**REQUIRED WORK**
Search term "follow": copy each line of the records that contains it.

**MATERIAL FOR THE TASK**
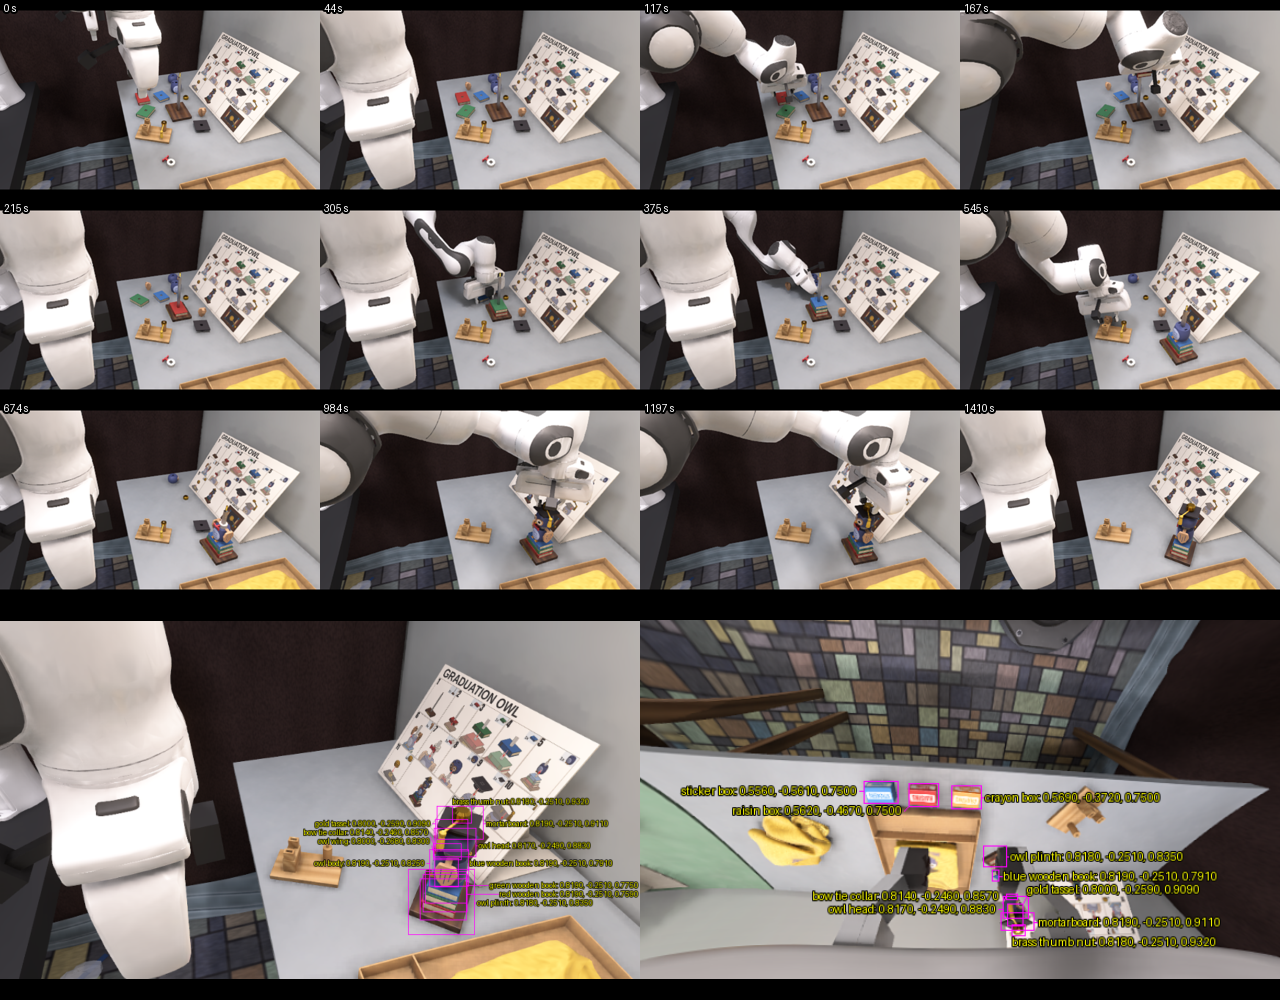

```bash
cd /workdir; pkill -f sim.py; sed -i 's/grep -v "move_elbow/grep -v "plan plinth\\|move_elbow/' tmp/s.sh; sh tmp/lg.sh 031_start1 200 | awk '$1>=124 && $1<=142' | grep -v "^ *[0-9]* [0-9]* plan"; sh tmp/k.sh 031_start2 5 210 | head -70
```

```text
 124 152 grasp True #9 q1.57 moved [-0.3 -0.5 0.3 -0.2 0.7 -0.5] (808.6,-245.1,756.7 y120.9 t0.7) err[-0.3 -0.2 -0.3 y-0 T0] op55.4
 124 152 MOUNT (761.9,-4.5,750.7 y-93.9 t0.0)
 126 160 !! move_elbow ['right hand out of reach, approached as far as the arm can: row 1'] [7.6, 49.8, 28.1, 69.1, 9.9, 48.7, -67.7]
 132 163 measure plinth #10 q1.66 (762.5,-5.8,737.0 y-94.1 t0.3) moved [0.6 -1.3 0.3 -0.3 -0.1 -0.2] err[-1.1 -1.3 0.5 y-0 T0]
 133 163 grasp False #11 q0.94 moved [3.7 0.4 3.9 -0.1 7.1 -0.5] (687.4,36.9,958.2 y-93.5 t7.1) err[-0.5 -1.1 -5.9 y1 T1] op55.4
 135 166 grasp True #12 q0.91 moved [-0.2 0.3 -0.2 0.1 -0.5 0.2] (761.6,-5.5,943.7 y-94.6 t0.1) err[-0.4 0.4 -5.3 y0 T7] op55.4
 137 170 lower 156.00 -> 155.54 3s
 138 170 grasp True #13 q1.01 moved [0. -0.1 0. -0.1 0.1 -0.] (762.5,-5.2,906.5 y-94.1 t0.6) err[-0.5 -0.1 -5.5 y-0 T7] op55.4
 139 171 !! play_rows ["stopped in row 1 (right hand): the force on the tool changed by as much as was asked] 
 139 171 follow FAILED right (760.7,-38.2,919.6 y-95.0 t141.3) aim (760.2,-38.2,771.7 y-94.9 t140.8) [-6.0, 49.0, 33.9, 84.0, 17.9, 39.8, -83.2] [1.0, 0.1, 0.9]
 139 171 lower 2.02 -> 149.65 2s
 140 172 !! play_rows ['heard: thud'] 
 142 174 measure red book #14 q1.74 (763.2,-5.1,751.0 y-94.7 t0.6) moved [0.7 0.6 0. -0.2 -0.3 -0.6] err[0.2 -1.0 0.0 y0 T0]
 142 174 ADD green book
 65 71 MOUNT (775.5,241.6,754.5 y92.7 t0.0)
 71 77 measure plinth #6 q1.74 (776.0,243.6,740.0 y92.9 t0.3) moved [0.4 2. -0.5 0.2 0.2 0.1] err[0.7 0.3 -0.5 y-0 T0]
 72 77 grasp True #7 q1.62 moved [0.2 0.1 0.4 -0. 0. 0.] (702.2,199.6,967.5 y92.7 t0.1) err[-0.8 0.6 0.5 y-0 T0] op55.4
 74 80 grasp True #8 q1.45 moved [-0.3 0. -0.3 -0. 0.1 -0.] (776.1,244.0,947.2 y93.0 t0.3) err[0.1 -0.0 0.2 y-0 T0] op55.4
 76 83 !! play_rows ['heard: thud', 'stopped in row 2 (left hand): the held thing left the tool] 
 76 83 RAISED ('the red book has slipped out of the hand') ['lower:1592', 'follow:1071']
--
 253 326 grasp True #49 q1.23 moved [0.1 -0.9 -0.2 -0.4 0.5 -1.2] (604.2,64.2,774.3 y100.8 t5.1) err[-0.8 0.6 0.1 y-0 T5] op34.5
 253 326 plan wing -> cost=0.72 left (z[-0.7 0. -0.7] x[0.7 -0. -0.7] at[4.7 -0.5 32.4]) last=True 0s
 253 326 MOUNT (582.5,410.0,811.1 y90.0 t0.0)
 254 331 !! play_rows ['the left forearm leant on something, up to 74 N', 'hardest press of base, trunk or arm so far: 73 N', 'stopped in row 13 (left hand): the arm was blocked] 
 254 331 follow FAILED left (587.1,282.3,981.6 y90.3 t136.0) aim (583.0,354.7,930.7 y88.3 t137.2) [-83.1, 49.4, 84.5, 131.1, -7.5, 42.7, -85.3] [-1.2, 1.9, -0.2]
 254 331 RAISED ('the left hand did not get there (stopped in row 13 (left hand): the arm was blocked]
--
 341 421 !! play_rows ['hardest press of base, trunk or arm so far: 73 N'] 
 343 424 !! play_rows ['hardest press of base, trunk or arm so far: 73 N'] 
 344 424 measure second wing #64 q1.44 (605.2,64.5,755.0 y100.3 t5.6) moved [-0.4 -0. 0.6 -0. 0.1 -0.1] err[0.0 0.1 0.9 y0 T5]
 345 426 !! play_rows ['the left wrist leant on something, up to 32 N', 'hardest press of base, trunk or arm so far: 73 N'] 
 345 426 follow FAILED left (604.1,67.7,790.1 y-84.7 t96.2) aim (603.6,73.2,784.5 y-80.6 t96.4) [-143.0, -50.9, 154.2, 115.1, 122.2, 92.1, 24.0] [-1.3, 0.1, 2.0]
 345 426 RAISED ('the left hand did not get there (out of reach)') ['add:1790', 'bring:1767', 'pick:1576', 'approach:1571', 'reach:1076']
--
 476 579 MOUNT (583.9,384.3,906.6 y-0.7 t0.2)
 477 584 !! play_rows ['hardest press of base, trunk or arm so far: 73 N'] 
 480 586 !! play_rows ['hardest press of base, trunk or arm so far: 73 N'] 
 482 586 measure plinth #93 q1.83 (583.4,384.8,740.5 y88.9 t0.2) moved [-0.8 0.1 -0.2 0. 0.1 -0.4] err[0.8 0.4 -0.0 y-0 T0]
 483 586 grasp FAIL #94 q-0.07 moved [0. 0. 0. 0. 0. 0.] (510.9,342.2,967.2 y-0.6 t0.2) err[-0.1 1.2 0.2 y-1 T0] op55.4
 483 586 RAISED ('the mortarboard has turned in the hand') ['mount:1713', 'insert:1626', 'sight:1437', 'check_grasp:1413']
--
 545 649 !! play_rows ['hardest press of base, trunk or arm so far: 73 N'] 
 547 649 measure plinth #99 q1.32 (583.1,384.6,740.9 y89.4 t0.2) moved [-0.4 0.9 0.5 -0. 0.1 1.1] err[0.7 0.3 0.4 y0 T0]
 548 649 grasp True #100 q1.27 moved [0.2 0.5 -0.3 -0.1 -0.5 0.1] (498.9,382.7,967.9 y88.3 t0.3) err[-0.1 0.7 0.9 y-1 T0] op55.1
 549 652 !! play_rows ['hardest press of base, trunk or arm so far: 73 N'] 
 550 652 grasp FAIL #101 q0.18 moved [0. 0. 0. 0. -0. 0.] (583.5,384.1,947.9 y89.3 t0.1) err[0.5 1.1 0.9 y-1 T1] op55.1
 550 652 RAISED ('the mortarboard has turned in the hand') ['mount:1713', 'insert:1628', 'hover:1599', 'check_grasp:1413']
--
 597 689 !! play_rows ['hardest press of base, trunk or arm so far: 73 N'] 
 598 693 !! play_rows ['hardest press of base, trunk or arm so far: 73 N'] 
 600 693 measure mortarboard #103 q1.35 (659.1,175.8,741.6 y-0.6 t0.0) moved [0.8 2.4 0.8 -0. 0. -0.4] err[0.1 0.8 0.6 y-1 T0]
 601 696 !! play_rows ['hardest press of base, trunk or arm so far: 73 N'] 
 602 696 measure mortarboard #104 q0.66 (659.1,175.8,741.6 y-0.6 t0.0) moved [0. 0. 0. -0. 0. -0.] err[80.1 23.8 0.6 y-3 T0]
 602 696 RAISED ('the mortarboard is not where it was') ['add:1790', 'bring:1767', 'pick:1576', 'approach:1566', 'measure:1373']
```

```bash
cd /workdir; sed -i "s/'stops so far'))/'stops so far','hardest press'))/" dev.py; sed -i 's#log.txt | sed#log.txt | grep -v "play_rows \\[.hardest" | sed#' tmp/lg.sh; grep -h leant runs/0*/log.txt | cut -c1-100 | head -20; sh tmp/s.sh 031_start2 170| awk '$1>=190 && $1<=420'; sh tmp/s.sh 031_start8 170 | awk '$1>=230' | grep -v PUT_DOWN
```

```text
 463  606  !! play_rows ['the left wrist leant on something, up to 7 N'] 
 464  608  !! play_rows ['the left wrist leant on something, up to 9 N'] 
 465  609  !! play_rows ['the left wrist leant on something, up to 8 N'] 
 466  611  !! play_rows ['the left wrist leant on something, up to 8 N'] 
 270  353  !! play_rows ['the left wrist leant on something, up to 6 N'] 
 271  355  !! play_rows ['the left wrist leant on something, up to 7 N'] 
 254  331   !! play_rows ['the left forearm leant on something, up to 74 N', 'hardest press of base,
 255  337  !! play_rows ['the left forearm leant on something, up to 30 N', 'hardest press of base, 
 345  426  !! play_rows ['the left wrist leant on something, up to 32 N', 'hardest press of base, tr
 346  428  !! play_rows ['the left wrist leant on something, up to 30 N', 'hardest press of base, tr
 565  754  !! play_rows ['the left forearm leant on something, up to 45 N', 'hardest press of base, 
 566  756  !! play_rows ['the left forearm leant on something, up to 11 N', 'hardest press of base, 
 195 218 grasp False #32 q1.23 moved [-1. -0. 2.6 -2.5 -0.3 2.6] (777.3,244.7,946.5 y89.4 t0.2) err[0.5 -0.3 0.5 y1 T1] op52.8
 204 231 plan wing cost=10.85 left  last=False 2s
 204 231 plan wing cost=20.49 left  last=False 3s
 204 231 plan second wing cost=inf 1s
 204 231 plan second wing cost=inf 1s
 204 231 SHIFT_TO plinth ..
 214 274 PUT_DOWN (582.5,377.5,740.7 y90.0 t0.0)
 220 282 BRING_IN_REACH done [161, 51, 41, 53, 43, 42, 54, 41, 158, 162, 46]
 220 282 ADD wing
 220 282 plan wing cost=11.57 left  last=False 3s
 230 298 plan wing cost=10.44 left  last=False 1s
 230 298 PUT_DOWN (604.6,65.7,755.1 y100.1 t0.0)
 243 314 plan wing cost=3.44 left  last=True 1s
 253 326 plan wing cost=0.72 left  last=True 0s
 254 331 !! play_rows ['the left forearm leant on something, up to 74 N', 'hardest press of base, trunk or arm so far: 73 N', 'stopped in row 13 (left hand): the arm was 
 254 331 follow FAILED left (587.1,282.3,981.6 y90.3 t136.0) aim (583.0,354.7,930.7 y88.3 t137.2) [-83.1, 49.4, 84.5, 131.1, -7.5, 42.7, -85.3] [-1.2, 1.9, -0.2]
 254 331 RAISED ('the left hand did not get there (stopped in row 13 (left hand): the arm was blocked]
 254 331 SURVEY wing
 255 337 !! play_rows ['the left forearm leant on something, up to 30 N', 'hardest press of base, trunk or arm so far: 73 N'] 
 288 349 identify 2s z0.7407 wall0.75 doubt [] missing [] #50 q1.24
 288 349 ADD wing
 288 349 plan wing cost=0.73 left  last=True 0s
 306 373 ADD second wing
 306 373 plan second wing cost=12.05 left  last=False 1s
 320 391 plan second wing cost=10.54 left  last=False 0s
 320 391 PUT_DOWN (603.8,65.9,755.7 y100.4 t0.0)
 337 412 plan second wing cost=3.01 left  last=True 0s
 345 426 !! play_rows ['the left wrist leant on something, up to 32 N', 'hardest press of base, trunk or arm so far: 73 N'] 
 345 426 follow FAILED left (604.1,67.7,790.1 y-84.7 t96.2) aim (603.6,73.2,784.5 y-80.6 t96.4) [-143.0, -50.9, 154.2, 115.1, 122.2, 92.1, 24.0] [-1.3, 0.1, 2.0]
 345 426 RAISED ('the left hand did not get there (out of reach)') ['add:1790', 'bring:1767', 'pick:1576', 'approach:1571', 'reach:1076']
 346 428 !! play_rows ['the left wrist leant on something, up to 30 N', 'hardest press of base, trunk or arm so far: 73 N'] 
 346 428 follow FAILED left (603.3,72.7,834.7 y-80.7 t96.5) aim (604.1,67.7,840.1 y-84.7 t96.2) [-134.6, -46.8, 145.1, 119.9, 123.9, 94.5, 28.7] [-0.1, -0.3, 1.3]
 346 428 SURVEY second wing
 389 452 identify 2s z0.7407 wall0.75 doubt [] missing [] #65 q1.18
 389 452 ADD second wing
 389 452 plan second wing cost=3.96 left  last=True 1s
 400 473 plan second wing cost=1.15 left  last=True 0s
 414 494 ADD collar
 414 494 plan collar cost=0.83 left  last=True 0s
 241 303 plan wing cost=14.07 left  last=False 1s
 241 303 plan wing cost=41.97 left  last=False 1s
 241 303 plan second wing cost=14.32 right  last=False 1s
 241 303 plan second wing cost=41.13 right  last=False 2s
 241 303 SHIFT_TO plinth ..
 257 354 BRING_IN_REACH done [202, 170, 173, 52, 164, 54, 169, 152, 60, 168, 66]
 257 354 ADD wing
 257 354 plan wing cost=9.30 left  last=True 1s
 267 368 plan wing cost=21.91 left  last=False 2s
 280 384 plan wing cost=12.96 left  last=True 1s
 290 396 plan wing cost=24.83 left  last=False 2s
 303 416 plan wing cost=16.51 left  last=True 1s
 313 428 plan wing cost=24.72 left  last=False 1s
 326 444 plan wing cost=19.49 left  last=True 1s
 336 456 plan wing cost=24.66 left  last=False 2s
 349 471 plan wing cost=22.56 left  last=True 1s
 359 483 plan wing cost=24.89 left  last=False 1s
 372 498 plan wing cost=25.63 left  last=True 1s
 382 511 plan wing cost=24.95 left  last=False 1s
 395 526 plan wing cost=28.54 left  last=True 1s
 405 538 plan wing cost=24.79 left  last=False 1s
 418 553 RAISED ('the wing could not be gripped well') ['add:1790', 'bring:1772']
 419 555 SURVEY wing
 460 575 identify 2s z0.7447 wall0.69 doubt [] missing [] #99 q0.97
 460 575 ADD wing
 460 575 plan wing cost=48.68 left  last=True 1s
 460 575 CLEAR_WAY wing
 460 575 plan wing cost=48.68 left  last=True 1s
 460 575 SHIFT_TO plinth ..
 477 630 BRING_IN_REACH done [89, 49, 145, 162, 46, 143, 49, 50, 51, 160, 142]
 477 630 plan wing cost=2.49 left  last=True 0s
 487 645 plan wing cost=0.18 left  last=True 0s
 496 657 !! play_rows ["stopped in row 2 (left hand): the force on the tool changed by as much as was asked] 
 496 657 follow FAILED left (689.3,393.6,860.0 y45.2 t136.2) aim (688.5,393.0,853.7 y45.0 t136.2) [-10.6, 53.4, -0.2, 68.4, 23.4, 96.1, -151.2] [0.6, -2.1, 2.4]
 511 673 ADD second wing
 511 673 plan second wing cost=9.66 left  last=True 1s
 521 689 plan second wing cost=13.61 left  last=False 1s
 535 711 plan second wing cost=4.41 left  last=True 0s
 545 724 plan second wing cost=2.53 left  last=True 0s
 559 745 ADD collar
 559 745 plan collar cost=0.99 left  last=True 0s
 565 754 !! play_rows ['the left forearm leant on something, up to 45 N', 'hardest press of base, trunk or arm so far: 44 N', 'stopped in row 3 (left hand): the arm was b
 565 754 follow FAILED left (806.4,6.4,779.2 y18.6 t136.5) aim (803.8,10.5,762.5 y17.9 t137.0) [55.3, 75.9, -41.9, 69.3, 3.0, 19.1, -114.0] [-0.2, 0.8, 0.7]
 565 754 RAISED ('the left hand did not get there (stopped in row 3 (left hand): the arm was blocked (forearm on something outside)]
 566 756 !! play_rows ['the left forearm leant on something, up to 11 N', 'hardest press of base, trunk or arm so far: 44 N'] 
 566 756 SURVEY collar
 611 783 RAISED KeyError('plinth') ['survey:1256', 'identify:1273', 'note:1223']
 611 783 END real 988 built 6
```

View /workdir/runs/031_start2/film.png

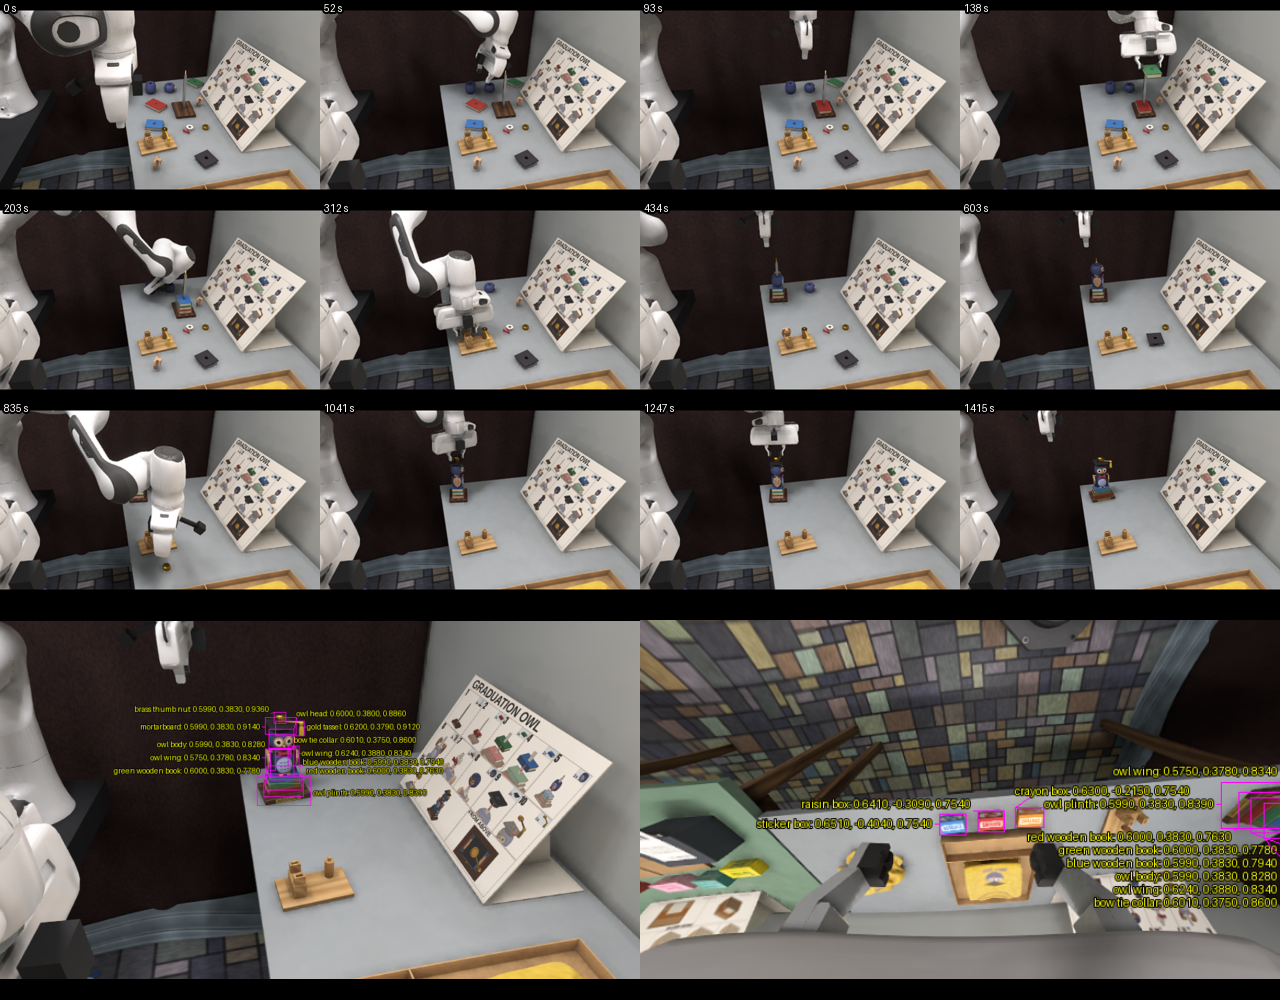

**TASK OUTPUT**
 139 171 follow FAILED right (760.7,-38.2,919.6 y-95.0 t141.3) aim (760.2,-38.2,771.7 y-94.9 t140.8) [-6.0, 49.0, 33.9, 84.0, 17.9, 39.8, -83.2] [1.0, 0.1, 0.9]
 76 83 RAISED ('the red book has slipped out of the hand') ['lower:1592', 'follow:1071']
 254 331 follow FAILED left (587.1,282.3,981.6 y90.3 t136.0) aim (583.0,354.7,930.7 y88.3 t137.2) [-83.1, 49.4, 84.5, 131.1, -7.5, 42.7, -85.3] [-1.2, 1.9, -0.2]
 345 426 follow FAILED left (604.1,67.7,790.1 y-84.7 t96.2) aim (603.6,73.2,784.5 y-80.6 t96.4) [-143.0, -50.9, 154.2, 115.1, 122.2, 92.1, 24.0] [-1.3, 0.1, 2.0]
 254 331 follow FAILED left (587.1,282.3,981.6 y90.3 t136.0) aim (583.0,354.7,930.7 y88.3 t137.2) [-83.1, 49.4, 84.5, 131.1, -7.5, 42.7, -85.3] [-1.2, 1.9, -0.2]
 345 426 follow FAILED left (604.1,67.7,790.1 y-84.7 t96.2) aim (603.6,73.2,784.5 y-80.6 t96.4) [-143.0, -50.9, 154.2, 115.1, 122.2, 92.1, 24.0] [-1.3, 0.1, 2.0]
 346 428 follow FAILED left (603.3,72.7,834.7 y-80.7 t96.5) aim (604.1,67.7,840.1 y-84.7 t96.2) [-134.6, -46.8, 145.1, 119.9, 123.9, 94.5, 28.7] [-0.1, -0.3, 1.3]
 496 657 follow FAILED left (689.3,393.6,860.0 y45.2 t136.2) aim (688.5,393.0,853.7 y45.0 t136.2) [-10.6, 53.4, -0.2, 68.4, 23.4, 96.1, -151.2] [0.6, -2.1, 2.4]
 565 754 follow FAILED left (806.4,6.4,779.2 y18.6 t136.5) aim (803.8,10.5,762.5 y17.9 t137.0) [55.3, 75.9, -41.9, 69.3, 3.0, 19.1, -114.0] [-0.2, 0.8, 0.7]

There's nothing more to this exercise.